Frente a él, bastante alto, una pequeña nube blanca inflada nació en el azul del cielo. Un poco por todos lados en el cielo de la Torre nacieron pequeñas nubecillas blancas encantadoras, que trasformaban el cielo en un gran prado florido. Rápidamente, se desarrollaron y se juntaron, no formaron más que una masa que se espesó y volvióse negra, y se puso a dar vueltas sobre sí misma bramando truenos prisioneros. El viento curvó los árboles de la terraza, alcanzó el suelo, aulló desgarrándose sobre las ruinas y sacudió las casas de recreo.
La cara del jefe de servicio apareció sobre la tableta. Parecía enloquecido.
— ¡Escuche Paikan ¿Qué sucede allí? ¿Qué es este tornado? ¿Qué está haciendo? ¿Se ha vuelto loco?
— No hago nada — dijo Paikan—. ¡La cúpula está bloqueada! ¡Envíeme el taller, pronto! ¡No es más que un tomado, pero se va a volver un ciclón! ¡Apúrese! El jefe de servicio escupió palabras desagradables y desapareció.
La nube que remolineaba se había vuelto verde, con bruscas iluminaciones interiores púrpuras o lilas. Un ruido aterrador, continuo, bajaba hacia la tierra, el ruido de mil truenos contenidos. Un haz de relámpagos perforó la superficie y golpeó el aparato de la Universidad, que desapareció en una llama.
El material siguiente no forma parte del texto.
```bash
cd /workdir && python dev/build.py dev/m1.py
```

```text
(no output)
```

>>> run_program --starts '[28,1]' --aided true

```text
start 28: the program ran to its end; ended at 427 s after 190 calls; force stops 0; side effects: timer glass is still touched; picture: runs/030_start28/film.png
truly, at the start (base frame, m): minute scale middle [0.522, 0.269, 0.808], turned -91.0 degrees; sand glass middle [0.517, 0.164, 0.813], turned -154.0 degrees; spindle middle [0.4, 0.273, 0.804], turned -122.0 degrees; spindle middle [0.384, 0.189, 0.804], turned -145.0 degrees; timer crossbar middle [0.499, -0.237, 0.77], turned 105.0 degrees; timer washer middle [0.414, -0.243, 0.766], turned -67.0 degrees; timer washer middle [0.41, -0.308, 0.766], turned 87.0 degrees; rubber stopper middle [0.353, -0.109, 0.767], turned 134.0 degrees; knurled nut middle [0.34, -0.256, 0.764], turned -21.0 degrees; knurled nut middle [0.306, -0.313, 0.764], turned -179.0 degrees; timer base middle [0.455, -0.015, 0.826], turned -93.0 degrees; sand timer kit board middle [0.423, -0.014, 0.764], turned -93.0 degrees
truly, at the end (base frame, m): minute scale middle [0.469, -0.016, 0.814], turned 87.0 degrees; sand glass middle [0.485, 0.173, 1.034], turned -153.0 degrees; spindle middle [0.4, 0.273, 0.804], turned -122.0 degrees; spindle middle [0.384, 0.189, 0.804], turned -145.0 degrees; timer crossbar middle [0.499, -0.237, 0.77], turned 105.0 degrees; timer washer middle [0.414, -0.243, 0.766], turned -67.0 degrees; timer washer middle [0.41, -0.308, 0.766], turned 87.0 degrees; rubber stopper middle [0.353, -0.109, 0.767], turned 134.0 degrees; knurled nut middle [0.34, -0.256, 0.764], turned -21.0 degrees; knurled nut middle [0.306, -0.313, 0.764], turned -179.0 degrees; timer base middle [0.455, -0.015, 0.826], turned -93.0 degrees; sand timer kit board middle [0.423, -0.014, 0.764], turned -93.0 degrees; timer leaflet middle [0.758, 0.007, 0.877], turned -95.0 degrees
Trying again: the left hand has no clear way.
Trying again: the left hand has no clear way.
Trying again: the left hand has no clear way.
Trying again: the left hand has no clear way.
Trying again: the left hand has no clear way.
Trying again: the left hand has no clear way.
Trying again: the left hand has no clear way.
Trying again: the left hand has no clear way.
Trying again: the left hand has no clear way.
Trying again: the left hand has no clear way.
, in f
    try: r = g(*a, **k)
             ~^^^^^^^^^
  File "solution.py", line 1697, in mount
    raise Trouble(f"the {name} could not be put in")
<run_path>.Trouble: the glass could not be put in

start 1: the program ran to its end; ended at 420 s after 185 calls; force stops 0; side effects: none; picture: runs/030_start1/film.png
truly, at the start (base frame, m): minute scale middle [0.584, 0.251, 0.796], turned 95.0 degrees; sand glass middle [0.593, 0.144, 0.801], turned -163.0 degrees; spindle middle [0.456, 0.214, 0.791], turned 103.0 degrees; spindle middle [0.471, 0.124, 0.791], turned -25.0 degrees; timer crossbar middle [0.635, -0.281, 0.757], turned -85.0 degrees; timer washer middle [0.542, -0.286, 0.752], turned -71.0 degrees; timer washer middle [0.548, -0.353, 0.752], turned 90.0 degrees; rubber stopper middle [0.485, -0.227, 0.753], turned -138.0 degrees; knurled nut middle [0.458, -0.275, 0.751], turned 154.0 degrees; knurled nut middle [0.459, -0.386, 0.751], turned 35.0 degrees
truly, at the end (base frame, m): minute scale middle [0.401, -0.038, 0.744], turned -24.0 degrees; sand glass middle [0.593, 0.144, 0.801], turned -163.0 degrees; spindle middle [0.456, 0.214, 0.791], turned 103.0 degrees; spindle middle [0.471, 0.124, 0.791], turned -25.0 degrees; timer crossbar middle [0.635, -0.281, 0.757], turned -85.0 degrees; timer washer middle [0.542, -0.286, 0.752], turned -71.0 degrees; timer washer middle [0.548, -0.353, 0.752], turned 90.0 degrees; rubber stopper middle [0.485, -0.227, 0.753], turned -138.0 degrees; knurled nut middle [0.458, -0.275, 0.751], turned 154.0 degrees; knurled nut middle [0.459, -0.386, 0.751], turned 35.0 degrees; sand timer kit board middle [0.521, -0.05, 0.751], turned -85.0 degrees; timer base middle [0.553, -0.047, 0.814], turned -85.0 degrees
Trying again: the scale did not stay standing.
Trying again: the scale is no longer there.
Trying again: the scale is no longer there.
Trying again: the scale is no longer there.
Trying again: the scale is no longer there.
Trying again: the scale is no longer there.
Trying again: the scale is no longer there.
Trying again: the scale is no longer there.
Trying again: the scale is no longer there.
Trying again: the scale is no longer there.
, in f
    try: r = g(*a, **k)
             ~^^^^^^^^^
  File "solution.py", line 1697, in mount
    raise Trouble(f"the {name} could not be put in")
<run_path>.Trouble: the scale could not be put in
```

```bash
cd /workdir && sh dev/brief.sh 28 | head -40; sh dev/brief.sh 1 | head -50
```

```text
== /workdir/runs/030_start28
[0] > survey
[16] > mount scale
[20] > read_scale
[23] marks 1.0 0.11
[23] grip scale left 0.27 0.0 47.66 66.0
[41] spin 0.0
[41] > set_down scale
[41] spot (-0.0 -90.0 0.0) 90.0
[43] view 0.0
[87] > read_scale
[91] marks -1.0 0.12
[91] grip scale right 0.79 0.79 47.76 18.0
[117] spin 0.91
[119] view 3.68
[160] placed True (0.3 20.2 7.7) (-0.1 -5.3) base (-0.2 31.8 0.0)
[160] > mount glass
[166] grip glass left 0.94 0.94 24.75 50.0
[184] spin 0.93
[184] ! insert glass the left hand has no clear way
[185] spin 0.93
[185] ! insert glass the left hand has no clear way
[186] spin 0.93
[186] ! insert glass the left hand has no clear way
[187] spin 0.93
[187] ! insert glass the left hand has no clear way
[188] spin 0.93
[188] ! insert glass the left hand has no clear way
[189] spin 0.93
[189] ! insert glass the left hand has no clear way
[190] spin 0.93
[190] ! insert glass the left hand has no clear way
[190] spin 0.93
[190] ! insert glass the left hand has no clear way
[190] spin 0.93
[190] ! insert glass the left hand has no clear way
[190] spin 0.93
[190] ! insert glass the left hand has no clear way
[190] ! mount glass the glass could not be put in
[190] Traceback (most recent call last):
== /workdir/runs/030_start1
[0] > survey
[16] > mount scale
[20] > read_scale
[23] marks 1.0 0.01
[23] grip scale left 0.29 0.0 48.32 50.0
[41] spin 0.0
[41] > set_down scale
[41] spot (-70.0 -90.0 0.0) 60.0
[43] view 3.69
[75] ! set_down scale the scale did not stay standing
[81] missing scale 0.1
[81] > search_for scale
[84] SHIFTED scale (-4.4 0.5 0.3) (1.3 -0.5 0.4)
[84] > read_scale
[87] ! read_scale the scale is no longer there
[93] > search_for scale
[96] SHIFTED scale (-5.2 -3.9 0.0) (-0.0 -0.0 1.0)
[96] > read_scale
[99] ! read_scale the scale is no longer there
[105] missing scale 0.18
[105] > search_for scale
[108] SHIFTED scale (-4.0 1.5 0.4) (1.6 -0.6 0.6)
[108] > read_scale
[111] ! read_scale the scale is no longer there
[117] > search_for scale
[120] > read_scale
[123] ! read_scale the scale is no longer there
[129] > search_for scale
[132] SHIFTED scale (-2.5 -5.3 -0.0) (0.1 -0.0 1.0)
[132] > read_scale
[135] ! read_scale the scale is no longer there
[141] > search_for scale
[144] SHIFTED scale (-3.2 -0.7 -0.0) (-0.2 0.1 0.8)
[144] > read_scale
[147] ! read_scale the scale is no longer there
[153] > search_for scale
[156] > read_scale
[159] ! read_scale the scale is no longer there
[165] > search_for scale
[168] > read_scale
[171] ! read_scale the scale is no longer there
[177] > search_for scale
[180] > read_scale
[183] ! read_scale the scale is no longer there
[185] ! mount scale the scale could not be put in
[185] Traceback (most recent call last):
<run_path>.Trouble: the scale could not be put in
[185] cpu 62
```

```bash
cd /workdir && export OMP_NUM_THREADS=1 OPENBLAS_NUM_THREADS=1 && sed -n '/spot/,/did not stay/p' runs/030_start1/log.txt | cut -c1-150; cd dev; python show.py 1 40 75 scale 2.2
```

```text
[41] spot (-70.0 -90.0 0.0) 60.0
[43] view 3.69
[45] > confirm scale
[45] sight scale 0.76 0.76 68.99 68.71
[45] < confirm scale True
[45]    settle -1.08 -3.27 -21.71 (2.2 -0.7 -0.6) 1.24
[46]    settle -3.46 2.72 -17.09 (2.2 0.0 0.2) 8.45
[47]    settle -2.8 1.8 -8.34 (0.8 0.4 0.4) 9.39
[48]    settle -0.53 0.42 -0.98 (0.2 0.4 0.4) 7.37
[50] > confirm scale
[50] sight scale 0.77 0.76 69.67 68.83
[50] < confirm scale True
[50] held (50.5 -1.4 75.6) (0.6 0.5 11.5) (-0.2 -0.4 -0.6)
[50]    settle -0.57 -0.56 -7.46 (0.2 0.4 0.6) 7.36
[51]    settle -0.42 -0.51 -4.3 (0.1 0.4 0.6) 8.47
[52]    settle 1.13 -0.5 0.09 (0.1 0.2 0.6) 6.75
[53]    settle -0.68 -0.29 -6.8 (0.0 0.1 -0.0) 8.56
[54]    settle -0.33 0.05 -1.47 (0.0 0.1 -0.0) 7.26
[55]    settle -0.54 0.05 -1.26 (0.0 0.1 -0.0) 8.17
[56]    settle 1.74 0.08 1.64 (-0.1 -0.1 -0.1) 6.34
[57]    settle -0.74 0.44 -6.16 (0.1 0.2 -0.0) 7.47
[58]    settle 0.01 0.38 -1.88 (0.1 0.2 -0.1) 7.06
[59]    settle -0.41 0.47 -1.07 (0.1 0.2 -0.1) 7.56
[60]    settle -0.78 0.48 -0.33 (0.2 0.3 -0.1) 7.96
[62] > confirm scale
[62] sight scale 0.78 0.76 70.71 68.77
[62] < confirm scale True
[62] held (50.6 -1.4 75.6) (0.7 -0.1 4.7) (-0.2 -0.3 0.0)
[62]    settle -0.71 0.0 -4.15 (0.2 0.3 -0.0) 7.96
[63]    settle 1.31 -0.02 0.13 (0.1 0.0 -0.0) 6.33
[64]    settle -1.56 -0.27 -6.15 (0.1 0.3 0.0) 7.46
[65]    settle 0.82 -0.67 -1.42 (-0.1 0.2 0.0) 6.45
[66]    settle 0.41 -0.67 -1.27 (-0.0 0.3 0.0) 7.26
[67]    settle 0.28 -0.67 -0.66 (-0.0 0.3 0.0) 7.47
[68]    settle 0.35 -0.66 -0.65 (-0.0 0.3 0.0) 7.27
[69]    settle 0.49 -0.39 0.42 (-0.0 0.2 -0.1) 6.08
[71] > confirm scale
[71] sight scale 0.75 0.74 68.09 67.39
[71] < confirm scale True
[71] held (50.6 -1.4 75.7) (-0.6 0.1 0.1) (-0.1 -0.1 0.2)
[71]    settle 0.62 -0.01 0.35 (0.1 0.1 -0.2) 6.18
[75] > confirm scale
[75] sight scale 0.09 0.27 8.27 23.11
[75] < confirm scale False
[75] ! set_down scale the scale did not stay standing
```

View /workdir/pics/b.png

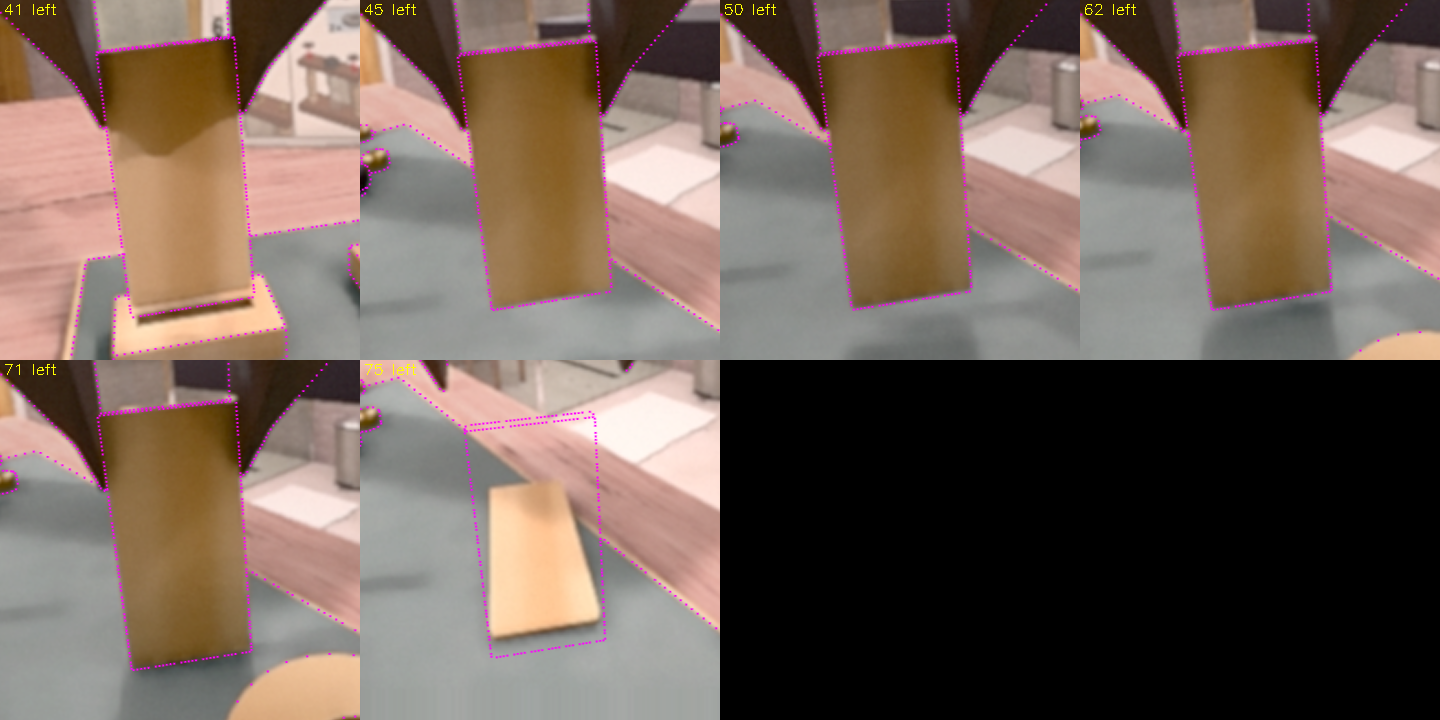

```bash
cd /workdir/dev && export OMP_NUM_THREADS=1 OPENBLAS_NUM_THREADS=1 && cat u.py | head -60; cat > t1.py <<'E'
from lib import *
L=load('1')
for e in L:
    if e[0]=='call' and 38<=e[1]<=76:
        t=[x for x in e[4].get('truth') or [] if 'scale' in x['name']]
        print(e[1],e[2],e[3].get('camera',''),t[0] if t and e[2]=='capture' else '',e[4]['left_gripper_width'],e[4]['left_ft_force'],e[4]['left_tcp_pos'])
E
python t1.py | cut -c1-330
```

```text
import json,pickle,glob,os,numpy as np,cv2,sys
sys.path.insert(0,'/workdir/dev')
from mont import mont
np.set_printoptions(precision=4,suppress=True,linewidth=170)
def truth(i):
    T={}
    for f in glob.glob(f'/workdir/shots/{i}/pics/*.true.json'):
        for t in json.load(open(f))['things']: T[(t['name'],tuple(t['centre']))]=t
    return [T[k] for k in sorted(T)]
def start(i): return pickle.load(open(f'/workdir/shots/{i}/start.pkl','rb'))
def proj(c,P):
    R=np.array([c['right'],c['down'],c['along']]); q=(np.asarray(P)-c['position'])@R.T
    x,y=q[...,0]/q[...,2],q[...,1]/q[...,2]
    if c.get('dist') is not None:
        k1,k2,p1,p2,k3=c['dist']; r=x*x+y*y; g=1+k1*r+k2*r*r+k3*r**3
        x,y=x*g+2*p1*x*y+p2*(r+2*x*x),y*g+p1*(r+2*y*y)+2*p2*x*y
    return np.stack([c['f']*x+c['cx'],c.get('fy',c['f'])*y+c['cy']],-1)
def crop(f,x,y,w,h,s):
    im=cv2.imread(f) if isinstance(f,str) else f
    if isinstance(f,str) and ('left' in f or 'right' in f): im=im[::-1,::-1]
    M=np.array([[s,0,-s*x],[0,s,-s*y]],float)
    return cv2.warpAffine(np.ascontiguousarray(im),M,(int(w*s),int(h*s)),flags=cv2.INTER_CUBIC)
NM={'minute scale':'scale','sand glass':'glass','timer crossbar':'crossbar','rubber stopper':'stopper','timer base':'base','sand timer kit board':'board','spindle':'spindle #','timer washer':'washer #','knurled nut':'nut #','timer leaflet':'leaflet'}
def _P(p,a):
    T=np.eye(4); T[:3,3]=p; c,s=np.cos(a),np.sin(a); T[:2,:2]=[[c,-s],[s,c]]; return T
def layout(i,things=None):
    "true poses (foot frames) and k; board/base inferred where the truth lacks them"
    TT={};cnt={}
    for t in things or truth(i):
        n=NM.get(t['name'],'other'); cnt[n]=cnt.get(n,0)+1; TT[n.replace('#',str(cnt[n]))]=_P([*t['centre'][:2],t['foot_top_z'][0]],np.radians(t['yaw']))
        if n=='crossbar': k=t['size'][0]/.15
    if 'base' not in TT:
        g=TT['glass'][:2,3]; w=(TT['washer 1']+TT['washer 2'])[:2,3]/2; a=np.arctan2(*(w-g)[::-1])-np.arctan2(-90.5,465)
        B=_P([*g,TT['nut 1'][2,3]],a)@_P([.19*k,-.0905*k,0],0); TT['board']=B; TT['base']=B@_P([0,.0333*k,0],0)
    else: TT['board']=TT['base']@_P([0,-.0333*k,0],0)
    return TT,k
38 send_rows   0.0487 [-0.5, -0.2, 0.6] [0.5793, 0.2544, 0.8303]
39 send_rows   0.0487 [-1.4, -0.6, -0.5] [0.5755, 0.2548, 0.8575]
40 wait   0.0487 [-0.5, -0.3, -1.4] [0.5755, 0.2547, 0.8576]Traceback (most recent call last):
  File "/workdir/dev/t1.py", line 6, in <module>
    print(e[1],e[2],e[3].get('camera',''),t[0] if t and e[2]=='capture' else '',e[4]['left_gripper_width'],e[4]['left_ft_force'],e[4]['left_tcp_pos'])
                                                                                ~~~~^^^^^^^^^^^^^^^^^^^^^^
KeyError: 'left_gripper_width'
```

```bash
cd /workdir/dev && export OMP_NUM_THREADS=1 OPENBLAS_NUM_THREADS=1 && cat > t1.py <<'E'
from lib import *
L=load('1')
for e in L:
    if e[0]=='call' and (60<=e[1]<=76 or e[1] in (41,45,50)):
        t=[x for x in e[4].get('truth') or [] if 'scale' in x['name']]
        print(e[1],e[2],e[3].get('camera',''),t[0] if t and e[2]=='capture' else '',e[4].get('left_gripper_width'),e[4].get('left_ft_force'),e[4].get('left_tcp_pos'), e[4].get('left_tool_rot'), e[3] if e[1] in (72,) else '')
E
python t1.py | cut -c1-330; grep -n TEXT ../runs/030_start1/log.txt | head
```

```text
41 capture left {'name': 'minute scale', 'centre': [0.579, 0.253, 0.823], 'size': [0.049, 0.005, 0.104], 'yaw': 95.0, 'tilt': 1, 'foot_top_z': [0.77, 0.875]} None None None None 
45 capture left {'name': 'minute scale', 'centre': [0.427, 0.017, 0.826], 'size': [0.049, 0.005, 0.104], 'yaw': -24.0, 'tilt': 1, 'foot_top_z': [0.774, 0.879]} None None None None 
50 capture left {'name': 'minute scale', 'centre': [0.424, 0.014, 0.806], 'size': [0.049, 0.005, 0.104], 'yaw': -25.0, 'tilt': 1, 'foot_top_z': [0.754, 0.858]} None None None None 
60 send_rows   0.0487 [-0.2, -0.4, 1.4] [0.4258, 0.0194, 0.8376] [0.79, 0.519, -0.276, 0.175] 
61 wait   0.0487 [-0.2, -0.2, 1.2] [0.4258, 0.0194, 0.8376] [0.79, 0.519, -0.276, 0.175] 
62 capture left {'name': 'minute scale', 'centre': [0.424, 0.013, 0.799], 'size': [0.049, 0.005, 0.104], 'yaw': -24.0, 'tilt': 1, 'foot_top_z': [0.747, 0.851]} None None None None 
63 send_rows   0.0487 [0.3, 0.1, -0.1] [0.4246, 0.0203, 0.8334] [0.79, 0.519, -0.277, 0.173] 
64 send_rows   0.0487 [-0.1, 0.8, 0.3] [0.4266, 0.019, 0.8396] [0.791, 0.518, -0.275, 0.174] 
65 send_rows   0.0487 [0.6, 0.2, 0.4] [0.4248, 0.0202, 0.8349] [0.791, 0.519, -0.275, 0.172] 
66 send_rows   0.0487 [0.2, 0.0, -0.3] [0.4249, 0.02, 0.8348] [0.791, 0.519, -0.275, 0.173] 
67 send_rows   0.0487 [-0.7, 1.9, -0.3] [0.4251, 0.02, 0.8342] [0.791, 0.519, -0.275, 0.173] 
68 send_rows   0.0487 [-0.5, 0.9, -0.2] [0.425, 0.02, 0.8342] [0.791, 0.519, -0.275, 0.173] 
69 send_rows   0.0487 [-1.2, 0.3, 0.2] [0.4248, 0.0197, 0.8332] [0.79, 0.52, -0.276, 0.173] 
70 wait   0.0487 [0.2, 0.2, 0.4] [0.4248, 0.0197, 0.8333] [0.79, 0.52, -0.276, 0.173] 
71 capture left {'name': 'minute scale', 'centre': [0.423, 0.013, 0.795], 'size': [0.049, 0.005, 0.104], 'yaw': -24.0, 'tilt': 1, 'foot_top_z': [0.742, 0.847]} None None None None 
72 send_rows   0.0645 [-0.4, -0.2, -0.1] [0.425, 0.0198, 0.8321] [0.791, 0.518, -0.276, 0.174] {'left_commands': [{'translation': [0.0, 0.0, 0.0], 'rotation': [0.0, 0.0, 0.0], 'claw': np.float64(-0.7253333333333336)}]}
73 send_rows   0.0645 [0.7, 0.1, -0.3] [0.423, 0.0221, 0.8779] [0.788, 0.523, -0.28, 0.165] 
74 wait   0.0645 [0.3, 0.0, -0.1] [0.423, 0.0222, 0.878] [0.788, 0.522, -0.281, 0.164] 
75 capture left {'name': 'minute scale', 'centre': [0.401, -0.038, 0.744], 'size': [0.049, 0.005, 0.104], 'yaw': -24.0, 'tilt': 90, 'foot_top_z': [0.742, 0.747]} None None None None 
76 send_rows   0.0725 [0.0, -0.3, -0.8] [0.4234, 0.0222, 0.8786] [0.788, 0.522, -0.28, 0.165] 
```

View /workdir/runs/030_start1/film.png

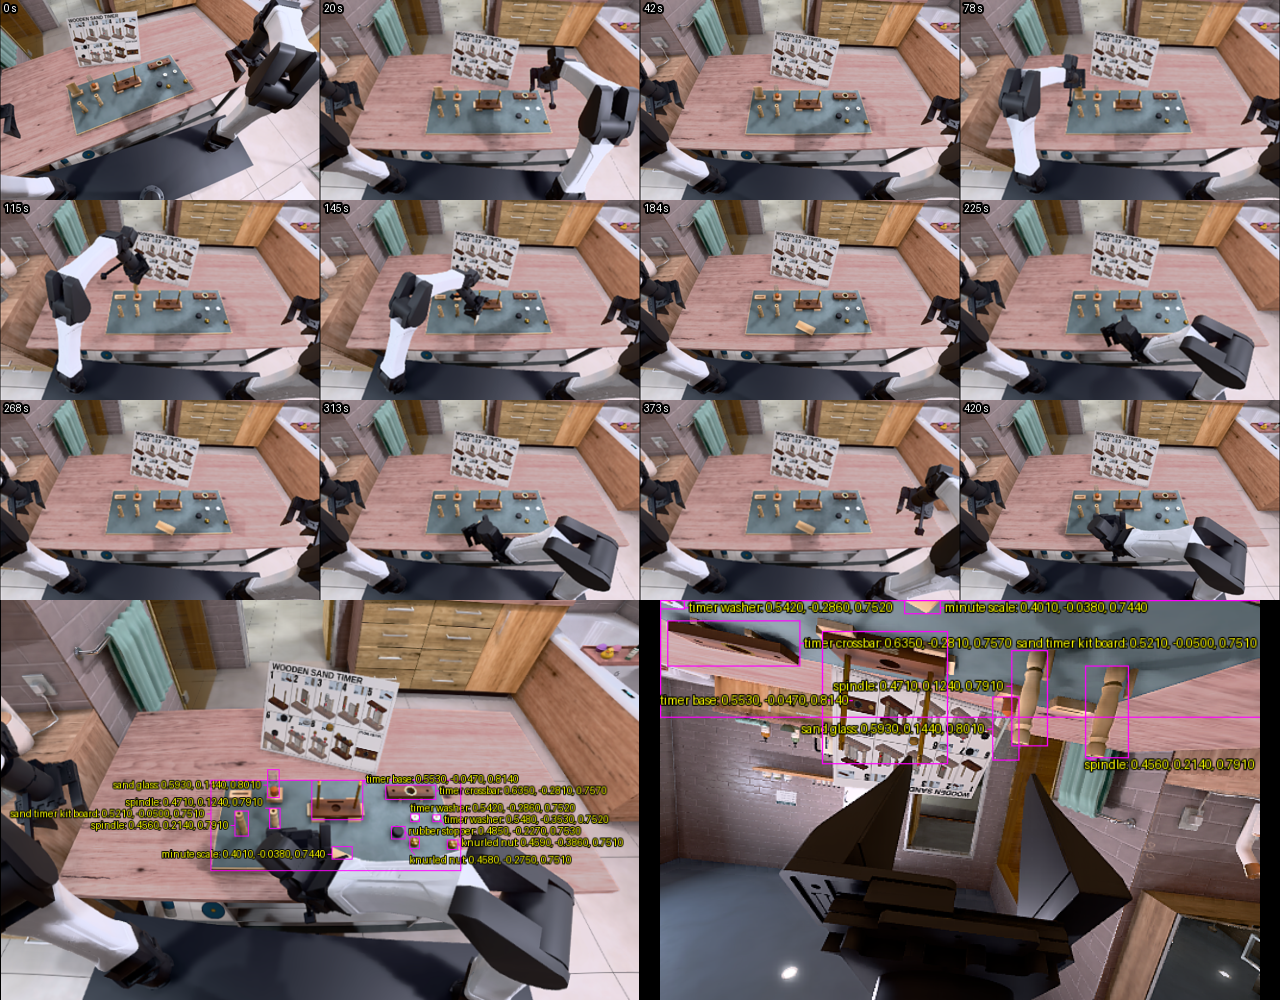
En el estrépito que se oyó y que estremeció la Torre, Paikan bajó corriendo al departamento, y en la terraza se sumergió en la piscina.
Eléa estaba allí, hundida en la arena, la cara recubierto con la máscara y disimulada bajo las algas. Vio llegar a Paikan que le hacía señas. Surgió entonces de su escondite, y subió con él a la superficie. Trombas de agua caían de la nube, llevadas por un viento arremolinado que sacudía las casas de recreo sujetas a sus anclas. Una ráfaga se enrolló alrededor de la Torre y trató de arrancarla. La Torre gimió y resistió. El viento barrió el árbol de seda que subió descabellado, hacia la nube, y desapareció en un agujero negro.
Paikan había llevado con él a Eléa hasta la cúpula. La parte baja de la nube la acababa de alcanzar, y se rajaba sobre ella, mezcla de viento aullante, de bruma opaca, de lluvia y de granizo, iluminado por la sucesión de los relámpagos. Ellos acababan de hebillar el cinturón del arma cuando vieron llegar a los del taller, que pegaron sus narices contra un vidrio de la Cúpula. Paikan abrió. Dos reparadores saltaron adentro de la Torre, acompañados por los aullidos y los cañonazos del tornado.